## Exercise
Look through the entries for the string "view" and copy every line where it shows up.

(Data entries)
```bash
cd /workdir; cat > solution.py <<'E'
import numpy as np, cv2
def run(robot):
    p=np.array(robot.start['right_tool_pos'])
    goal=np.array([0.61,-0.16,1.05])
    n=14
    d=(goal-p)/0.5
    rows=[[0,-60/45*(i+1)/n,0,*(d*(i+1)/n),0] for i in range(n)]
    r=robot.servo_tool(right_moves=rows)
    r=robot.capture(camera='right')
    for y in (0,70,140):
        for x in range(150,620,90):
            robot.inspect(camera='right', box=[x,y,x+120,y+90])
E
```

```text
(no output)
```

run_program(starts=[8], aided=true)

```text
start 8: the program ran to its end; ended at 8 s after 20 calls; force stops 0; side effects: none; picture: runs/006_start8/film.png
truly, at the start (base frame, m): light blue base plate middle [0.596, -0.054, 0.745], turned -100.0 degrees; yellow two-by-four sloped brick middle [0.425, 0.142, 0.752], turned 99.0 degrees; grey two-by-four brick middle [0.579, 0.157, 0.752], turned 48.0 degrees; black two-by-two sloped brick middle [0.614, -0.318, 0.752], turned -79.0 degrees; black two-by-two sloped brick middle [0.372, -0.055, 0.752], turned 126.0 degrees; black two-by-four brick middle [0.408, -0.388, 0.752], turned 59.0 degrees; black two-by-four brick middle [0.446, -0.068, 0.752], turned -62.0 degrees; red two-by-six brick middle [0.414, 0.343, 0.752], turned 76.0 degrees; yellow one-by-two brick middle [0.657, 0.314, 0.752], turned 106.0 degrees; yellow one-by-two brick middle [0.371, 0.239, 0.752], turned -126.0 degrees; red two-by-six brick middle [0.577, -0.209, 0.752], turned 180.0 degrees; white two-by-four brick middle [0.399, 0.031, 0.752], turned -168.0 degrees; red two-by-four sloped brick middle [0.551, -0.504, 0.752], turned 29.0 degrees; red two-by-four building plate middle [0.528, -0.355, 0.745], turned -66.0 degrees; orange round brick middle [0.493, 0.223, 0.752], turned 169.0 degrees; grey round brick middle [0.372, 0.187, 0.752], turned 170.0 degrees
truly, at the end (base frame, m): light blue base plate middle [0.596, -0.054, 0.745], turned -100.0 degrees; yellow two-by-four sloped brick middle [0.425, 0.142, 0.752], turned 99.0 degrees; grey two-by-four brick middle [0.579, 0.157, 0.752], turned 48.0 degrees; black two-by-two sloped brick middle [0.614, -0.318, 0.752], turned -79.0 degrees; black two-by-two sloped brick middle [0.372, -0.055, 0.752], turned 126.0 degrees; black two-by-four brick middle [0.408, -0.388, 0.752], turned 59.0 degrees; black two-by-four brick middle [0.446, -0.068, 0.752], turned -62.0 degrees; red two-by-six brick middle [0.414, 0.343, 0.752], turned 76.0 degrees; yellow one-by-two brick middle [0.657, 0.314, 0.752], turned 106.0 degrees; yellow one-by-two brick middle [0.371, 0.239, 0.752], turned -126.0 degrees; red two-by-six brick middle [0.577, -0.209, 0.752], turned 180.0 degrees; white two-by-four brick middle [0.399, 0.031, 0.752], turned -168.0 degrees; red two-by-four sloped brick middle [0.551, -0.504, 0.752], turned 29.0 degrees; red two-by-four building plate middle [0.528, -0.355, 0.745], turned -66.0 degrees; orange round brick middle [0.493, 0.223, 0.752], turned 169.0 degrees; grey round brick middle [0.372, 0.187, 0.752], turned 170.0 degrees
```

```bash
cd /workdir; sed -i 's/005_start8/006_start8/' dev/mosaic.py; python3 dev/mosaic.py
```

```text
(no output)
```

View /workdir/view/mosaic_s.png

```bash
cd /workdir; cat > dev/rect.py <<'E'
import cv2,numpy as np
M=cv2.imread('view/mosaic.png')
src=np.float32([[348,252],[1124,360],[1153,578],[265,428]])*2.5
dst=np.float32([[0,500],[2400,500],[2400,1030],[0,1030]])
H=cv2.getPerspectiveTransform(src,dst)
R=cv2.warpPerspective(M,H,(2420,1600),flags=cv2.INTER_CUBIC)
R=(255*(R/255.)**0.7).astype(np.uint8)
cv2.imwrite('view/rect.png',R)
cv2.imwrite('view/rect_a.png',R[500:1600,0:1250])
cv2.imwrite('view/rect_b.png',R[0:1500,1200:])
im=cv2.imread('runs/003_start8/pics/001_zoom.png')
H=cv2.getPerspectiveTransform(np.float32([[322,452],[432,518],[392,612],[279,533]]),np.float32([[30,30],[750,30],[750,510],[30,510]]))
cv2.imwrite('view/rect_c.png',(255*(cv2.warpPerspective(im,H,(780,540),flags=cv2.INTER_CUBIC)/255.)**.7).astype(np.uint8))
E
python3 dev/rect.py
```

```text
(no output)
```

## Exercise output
View /workdir/view/mosaic_s.png
M=cv2.imread('view/mosaic.png')
cv2.imwrite('view/rect.png',R)
cv2.imwrite('view/rect_a.png',R[500:1600,0:1250])
cv2.imwrite('view/rect_b.png',R[0:1500,1200:])
cv2.imwrite('view/rect_c.png',(255*(cv2.warpPerspective(im,H,(780,540),flags=cv2.INTER_CUBIC)/255.)**.7).astype(np.uint8))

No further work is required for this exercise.